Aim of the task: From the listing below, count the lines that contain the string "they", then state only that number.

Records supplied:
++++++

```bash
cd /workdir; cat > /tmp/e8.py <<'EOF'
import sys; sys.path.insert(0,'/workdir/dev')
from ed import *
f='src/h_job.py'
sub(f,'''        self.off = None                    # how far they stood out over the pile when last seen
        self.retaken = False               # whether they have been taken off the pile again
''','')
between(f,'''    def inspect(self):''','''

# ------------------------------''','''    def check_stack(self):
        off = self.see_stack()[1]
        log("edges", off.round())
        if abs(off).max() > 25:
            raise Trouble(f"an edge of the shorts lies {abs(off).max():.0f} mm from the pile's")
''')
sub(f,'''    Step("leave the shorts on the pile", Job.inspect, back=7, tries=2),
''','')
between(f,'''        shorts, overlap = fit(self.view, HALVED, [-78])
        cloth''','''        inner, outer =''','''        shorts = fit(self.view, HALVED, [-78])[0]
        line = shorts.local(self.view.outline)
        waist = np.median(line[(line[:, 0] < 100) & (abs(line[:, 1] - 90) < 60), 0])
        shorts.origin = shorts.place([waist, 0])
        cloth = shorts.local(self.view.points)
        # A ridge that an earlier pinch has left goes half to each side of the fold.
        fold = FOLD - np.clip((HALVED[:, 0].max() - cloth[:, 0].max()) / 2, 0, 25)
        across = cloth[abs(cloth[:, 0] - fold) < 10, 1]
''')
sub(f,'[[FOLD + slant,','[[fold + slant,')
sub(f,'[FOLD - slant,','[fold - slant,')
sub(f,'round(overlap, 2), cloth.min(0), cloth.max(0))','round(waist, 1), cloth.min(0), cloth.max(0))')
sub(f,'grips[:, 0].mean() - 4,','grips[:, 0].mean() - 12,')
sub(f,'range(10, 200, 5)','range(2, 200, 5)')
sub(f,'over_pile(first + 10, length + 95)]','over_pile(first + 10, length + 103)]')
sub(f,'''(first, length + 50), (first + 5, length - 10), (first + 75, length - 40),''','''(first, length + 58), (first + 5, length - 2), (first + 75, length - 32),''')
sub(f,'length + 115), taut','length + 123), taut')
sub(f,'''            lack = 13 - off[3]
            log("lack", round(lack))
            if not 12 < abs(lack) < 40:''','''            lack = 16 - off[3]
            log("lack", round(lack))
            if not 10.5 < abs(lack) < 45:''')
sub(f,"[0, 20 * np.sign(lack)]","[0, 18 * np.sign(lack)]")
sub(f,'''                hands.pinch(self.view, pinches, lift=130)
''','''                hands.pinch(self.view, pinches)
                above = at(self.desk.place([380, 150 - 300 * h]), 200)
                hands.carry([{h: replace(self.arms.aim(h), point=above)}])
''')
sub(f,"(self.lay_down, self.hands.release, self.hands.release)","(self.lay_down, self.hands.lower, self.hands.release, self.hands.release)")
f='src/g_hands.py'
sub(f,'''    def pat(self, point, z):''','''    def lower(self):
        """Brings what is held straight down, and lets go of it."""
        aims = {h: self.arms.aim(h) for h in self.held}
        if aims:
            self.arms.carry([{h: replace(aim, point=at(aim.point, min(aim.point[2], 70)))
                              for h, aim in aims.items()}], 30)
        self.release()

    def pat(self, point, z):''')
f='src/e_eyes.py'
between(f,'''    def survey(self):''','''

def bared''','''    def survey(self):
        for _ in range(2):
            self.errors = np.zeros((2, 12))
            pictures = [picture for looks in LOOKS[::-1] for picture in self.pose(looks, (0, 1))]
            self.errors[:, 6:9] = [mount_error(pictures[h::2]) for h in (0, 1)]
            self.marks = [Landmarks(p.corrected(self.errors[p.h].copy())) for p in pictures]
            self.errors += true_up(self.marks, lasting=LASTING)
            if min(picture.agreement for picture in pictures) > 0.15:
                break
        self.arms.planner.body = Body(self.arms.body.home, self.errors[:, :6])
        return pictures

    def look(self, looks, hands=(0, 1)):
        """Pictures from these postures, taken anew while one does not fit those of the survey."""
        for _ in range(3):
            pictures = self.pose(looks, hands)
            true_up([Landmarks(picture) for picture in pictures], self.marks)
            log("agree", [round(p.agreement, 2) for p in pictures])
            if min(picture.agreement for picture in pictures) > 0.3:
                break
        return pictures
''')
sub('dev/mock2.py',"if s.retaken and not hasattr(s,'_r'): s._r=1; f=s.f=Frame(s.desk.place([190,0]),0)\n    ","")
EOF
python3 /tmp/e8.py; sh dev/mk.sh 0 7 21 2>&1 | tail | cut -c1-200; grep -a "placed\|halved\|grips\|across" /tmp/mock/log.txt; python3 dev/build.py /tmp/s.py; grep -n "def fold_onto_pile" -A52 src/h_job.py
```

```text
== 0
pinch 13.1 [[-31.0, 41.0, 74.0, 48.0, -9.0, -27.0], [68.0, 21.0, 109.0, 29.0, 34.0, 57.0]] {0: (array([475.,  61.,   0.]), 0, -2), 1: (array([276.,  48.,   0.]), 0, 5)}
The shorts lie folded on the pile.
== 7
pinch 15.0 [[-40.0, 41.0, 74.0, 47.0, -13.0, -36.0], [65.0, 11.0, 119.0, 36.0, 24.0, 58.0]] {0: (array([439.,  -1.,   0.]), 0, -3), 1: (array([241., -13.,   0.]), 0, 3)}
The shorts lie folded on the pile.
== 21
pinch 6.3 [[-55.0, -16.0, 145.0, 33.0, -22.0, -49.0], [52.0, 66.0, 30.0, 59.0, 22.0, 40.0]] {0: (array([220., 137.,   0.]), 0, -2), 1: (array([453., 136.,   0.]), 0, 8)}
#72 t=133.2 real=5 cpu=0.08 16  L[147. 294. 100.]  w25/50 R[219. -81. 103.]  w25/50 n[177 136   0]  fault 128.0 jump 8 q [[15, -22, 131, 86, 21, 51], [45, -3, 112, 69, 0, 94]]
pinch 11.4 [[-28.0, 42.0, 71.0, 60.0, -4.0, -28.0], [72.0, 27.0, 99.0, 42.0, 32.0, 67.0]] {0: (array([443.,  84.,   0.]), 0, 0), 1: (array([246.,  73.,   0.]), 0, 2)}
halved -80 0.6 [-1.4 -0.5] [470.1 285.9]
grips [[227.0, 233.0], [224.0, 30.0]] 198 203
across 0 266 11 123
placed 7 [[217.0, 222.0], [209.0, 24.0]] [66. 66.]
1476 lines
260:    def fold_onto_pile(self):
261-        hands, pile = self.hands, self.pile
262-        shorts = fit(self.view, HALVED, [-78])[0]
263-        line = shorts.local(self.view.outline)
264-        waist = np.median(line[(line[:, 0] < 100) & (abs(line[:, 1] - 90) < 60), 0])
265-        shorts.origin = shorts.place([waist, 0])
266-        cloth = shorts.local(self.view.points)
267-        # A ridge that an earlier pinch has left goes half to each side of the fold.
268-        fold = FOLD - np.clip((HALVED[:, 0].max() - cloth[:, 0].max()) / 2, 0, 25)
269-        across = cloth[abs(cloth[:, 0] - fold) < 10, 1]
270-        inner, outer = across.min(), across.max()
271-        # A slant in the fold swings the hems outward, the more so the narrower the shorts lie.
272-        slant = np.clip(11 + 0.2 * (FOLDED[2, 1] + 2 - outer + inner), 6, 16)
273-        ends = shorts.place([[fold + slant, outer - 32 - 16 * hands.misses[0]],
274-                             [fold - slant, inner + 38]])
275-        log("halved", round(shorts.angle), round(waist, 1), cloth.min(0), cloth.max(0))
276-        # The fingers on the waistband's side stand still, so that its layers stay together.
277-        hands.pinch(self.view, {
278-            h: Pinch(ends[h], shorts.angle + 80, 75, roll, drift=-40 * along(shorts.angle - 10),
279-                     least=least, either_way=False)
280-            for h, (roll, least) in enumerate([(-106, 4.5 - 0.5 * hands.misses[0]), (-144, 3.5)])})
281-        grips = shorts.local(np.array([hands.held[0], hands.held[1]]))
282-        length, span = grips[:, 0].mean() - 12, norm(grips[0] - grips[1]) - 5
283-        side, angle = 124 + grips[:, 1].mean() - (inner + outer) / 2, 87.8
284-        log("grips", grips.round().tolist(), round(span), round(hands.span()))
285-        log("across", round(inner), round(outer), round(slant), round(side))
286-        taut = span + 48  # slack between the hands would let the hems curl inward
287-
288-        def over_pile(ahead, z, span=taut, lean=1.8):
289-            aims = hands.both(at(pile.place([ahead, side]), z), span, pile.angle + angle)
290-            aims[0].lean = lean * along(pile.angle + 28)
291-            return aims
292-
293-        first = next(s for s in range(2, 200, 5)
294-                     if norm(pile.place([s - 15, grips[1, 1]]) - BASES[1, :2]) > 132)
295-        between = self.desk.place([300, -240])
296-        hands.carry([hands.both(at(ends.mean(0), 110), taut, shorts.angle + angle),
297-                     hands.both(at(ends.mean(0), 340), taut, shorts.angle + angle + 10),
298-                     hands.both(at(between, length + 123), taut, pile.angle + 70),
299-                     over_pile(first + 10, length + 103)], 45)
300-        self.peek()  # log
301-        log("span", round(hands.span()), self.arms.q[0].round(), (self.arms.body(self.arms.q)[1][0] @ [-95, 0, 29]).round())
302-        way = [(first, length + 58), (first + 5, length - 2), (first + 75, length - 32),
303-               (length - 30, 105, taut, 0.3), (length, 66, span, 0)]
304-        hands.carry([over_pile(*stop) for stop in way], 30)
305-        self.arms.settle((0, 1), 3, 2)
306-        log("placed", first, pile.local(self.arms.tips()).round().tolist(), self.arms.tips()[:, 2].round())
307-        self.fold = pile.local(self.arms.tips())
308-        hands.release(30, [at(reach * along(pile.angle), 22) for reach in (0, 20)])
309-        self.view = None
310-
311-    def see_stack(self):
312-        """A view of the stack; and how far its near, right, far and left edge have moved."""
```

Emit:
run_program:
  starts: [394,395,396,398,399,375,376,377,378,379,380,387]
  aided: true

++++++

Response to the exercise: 2